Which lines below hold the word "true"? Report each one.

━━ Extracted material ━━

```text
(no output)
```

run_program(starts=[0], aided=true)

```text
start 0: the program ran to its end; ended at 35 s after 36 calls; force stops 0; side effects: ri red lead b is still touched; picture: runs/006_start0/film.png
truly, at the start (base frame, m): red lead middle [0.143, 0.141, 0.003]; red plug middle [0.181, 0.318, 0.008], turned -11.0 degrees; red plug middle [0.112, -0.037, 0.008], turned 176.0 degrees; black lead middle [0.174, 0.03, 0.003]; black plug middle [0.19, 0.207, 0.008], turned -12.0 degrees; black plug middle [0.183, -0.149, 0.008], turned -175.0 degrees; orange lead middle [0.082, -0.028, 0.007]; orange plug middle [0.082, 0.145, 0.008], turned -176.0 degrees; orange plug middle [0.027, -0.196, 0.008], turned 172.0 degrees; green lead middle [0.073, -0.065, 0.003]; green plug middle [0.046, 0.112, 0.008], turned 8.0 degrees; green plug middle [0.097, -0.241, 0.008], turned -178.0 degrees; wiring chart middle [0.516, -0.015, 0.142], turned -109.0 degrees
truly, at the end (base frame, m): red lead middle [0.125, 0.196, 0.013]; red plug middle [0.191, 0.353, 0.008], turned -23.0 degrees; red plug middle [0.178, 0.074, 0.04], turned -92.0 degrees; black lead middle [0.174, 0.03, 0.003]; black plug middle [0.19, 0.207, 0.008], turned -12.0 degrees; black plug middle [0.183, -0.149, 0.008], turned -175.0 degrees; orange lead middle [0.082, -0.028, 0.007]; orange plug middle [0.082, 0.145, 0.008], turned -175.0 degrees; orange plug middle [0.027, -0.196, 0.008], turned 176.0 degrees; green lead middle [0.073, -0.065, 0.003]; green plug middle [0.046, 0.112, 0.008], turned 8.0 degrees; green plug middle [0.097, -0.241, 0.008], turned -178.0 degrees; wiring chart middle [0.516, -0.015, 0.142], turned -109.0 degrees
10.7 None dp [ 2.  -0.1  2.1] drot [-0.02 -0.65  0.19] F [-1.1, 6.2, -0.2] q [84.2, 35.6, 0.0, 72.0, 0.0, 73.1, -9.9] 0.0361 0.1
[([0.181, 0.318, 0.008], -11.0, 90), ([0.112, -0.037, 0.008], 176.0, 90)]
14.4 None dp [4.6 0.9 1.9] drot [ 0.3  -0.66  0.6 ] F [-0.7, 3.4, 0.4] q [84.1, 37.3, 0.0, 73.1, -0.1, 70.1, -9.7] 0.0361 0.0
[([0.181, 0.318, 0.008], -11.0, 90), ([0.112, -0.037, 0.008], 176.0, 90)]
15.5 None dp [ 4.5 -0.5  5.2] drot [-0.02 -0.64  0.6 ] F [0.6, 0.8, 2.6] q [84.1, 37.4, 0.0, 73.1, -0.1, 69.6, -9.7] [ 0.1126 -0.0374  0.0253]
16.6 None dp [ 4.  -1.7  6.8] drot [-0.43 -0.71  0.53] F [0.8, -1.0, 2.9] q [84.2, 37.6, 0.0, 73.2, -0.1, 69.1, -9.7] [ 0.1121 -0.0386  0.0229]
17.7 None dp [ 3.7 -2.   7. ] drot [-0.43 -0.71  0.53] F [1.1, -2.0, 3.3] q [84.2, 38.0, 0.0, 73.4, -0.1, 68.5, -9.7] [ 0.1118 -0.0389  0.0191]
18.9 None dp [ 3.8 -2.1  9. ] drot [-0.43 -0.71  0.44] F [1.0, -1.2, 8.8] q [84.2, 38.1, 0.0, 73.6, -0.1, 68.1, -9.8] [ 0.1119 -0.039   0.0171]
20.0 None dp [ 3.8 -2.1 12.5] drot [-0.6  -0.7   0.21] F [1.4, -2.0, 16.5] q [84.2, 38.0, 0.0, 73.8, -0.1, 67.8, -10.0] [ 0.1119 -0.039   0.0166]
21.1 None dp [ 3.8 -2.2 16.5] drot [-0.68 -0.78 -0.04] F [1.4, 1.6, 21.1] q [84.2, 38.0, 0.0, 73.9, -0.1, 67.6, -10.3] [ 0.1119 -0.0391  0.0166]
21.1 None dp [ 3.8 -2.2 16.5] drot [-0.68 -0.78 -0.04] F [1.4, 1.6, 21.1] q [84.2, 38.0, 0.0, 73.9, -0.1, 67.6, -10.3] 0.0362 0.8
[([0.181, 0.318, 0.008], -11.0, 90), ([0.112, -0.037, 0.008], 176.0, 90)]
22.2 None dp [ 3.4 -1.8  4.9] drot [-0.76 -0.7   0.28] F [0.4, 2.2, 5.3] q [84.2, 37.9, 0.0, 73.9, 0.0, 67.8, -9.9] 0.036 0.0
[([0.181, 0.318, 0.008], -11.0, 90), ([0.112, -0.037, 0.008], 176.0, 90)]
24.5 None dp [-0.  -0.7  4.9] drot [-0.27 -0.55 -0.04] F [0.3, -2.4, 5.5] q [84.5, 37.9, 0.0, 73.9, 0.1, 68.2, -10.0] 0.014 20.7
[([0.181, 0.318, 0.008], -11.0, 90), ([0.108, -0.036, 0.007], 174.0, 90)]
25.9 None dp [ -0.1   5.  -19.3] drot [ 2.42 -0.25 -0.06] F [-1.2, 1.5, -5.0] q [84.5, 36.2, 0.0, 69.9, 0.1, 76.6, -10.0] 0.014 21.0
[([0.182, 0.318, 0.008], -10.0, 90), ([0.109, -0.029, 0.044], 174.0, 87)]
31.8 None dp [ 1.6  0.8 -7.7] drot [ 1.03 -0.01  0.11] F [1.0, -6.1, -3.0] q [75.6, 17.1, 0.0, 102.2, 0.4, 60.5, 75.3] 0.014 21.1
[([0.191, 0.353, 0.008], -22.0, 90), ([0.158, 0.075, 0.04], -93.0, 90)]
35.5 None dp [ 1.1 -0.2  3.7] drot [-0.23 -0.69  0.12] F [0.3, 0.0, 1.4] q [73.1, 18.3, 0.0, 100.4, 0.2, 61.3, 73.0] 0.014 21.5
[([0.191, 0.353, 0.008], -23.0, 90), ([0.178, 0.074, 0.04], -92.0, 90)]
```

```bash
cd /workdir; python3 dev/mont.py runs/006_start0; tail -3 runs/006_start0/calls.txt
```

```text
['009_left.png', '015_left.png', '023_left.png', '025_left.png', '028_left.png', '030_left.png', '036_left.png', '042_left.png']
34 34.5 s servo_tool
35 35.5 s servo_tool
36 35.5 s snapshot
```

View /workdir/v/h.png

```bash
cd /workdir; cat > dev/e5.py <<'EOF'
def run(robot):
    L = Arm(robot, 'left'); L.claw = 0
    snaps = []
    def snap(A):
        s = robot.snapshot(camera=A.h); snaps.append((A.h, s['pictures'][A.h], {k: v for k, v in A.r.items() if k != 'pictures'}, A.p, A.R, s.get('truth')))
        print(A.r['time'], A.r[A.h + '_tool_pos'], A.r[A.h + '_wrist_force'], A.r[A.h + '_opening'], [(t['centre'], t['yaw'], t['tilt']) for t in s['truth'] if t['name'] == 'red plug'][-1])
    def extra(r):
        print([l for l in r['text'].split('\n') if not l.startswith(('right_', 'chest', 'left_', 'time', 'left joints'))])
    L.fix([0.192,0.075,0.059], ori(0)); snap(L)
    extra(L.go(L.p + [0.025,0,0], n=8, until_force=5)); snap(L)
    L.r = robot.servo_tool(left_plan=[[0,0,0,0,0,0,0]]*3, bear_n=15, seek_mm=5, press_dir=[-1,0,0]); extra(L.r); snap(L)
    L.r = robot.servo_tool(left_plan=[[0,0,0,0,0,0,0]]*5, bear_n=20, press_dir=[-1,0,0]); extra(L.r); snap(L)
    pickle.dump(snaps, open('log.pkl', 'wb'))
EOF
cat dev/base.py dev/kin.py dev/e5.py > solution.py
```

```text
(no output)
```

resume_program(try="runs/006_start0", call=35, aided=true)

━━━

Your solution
run_program(starts=[0], aided=true)
resume_program(try="runs/006_start0", call=35, aided=true)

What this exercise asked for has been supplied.